As the day draws to its last close in the fairy colouring of the long afterglow, people come back to their evening meal--a regular hour and moment, here where divisions of time seem so uncared for that no older man or woman could accurately know their age; unless they date from some well-known event recorded by the foreigner.
(In other places people have told me, it was so many bread-fruit seasons ago; it was when such a ship was here.)
Magongi, the owner of our hut, returning from his fishing, drops a fish or two at our posts, according to Samoan etiquette and in honour to guests and chiefs like ourselves. Faces are turned from gazing at the sea, toward the houses where meals are getting ready. The young people give up their seats on the little platforms, or “lookouts” by the sea, and the lover confides his courtship, in Polynesian way, to others to continue for him.
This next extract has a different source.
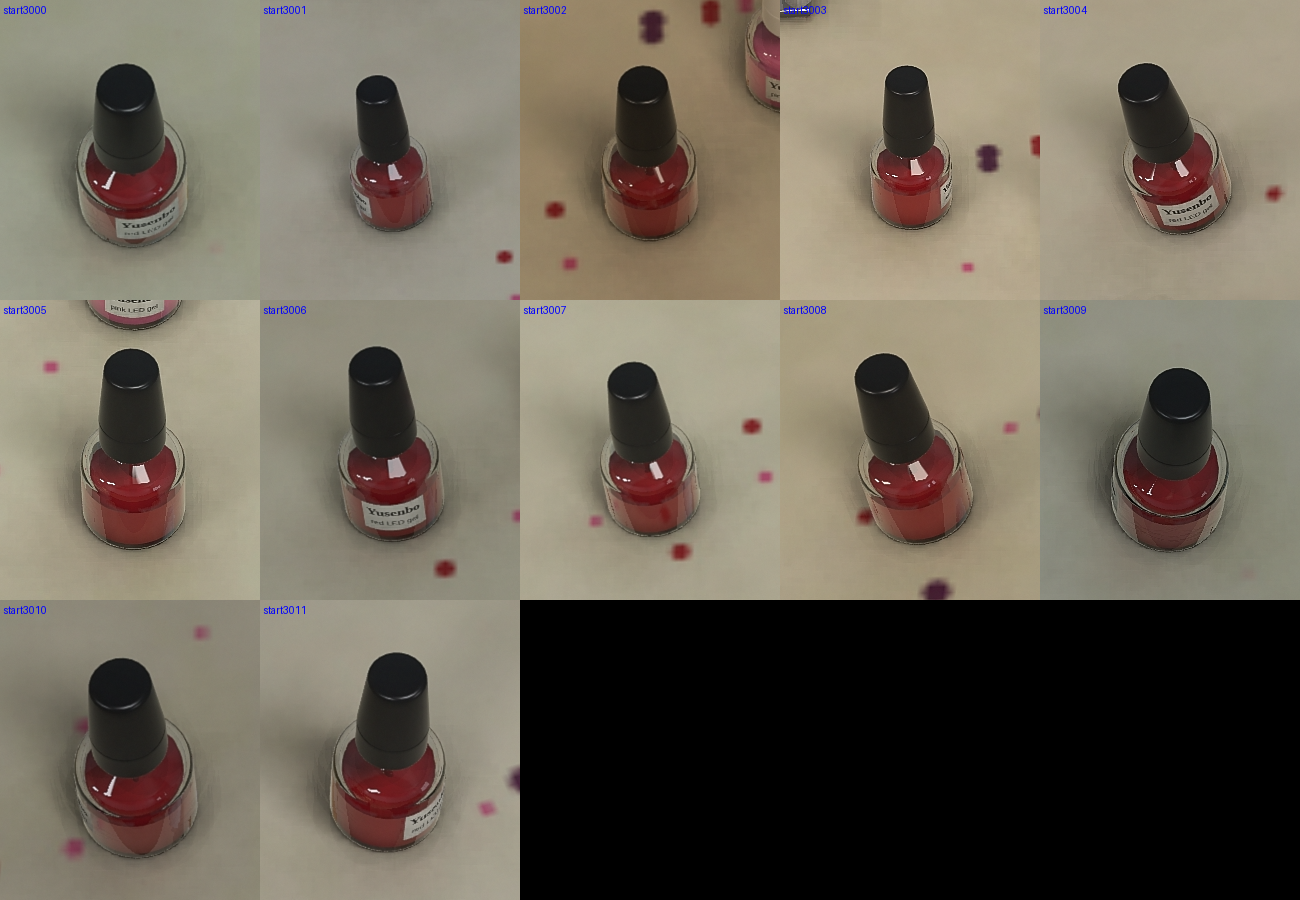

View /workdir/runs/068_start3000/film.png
This evening, as every evening, with the last afterglow, in each hut of the village, with the lighting of fire or lamp, comes the sound of the evening prayer before meal. In pagan days, with the lighting of the evening fire (meant for light), in the hollow basin scooped out in the centre of the hut, after a libation to the gods _outside_, thrown out between the posts, the Samoan prayed a prayer like this:
“Sail by, O Gods! and let us be: Ye unknown Gods, who haunt the sea.”
When I hear the sound of the evening hymn, fixed and certain like all their habits, I recall this prayer, so full of the future that has come upon these dwellers in islands, and has brought with our faith and our ideas--the latter certainly misunderstood--a slow extinction of their past and of their very existence. For in all Polynesia, though arrested now for a time, there has been within the hundred years from discovery a fading away. As the Tahitian song says:
“The coral will grow and man must perish.”
I have been telling of the influence of missionaries upon old customs, such as dances. Let me say something further.
I want to note that it was easier to get the Samoans to accept any form of Christian worship because their religion was simpler than that of the other islands. They were free from a great many horrors--the belief in the necessity of human sacrifice. They hated cannibalism. Their heavier nature had never led them to such immorality as tempted other South Sea Islanders, who thereby resemble us more.